Para el marcaje N-terminal, coloque la etiqueta fluorescente después del codón de inicio endógeno. Para el marcado C-terminal, coloque la etiqueta fluorescente antes del codón de parada natural. Asegúrese de conservar un solo codón de inicio para evitar posibles problemas de traducción.
Utilice el enfoque alternativo de clonación basado en enzimas de restricción para insertar la secuencia de sgRNA en el plásmido U6 Bbs1-chiRNA. Después de crear el plásmido sgRNA, transforme el plásmido en DH5-Alpha Escherichia coli según las instrucciones del fabricante. Verifique los clones resultantes a través de la secuenciación Sanger, utilizando cebadores de secuenciación estándar T3 o T7.
Para crear el plásmido donante, utilice ADN bicatenario con la secuencia deseada e intégrelo en el sitio de clonación múltiple negativo del plásmido Bluesript 2SK. Secuenciar el plásmido donante para asegurarse de que las secuencias de sgRNA o PAM se modifiquen correctamente y que no haya SNP presentes en el plásmido.
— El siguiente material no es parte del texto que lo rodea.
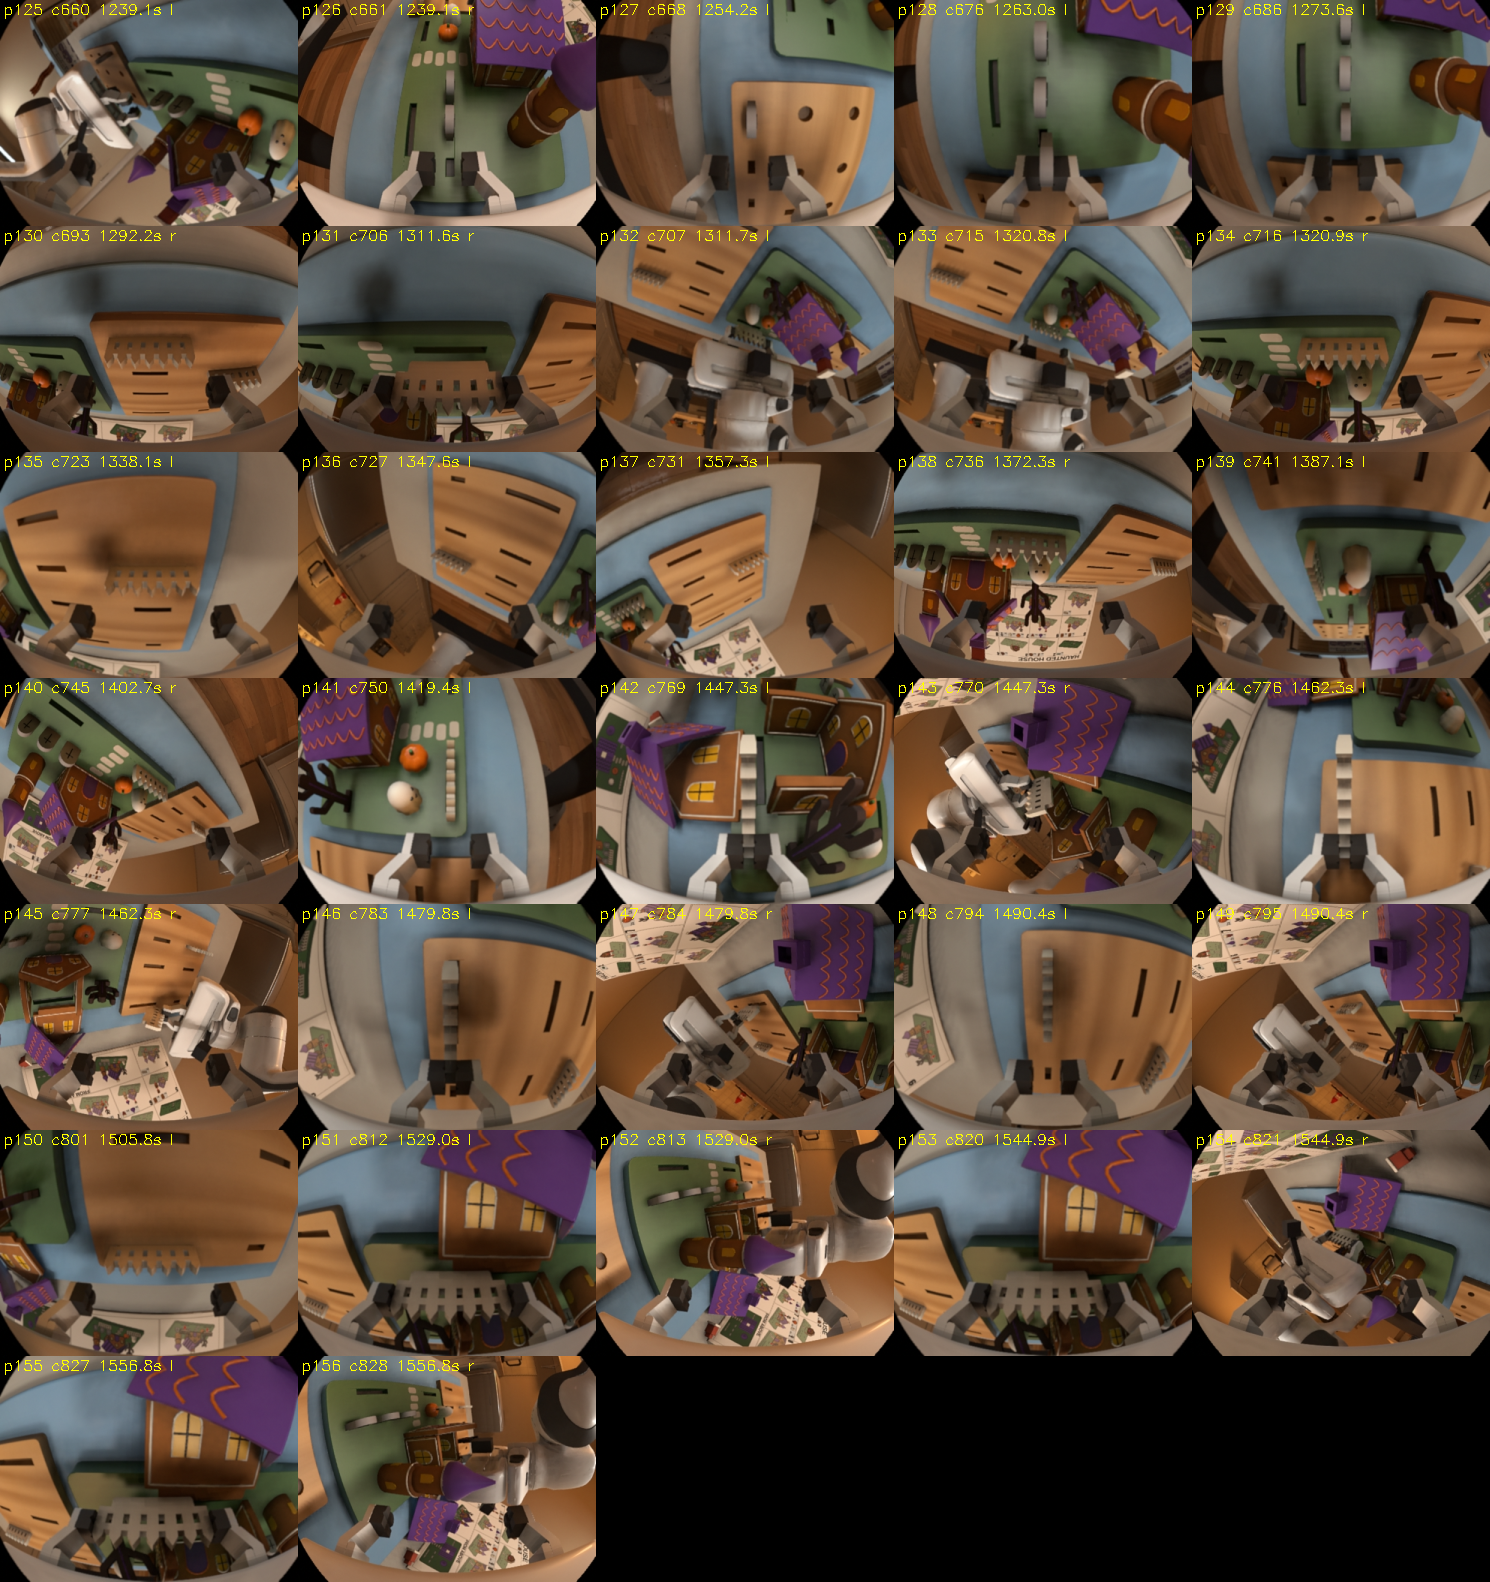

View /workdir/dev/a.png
A continuación, tome moscas Cas9 inyectadas con el ARNg construido y plásmidos donantes.
Anestesiar las moscas con dióxido de carbono y separar las moscas macho de las hembras vírgenes. Para establecer cruces de moscas, empareje cada macho G zero con al menos dos hembras vírgenes FM7L en viales individuales estrechos de alimento CT. Coloque los viales cruzados en una incubadora ventilada mantenida a 25 grados centígrados y 60% de humedad hasta que las moscas F1 se cierren.
A continuación, anestesia y recoge al menos 10 crías femeninas vírgenes de cruces de machos y hembras G zero. Asegúrese de que cada mosca F1 esté etiquetada con los detalles de su parentesco y almacenada por separado. Para detectar la PCR en las moscas, diseñe cebadores con una temperatura de fusión de alrededor de 55 grados centígrados que abarquen el sitio de edición del gen diana.
Prepare un tampón de lisis para cada muestra de mosca y dispense 10 microlitros en cada pocillo de una placa de PCR de 96 pocillos. Mantenga el tampón a una temperatura fría durante el proceso de disección de la pierna. A continuación, prepare tubos capilares de vidrio, llenando un extremo con comida de agar sacarosa.
Coloque estos tubos en una placa de pocillos de 96 pocillos de profundidad, conocida como el hotel de moscas. Para la disección de las piernas, coloque la almohadilla de anestesia de dióxido de carbono bajo un microscopio estereoscópico. Anestesiar una mosca candidata y cortarle una de sus patas medias.
Después de eso, sumerja la pierna en el tampón de lisis. Sostén el ala de la mosca con un par de pinzas de metal fino. Mueva la mosca al hotel de mosca y selle el tubo con hilo inmediatamente.
Aloje el hotel de moscas en una incubadora ventilada mantenida a 25 grados centígrados y 60% de humedad. Sumerja las patas cortadas en la solución tampón de lisis en un termociclador. Organice la reacción de PCR según las instrucciones del fabricante, utilizando 1,5 microlitros del lisado de patas de mosca como fuente de ADN.
Someter los productos de PCR a electroforesis en gel de agarosa e interpretar los resultados en función del tamaño de la banda. En función de los resultados del gel, seleccione las moscas positivas del hotel de moscas y crúcelas individualmente con moscas de equilibrio para producir la generación F2. Utilice material homocigótico para la secuenciación Sanger del sitio de edición para garantizar la precisión.
Cruza las líneas de mosca validadas con moscas de tipo salvaje para eliminar las mutaciones de fondo. Realice pruebas de detección en cada generación mediante el protocolo de PCR de una sola pierna. Las imágenes de microscopio confocal de cerebros adultos de Drosophila mostraron proteínas del período organizadas en focos nucleares discretos a lo largo de la noche y las primeras horas de la mañana.
En general, este protocolo es sólido si sus cebadores de PCR de genotipado son específicos.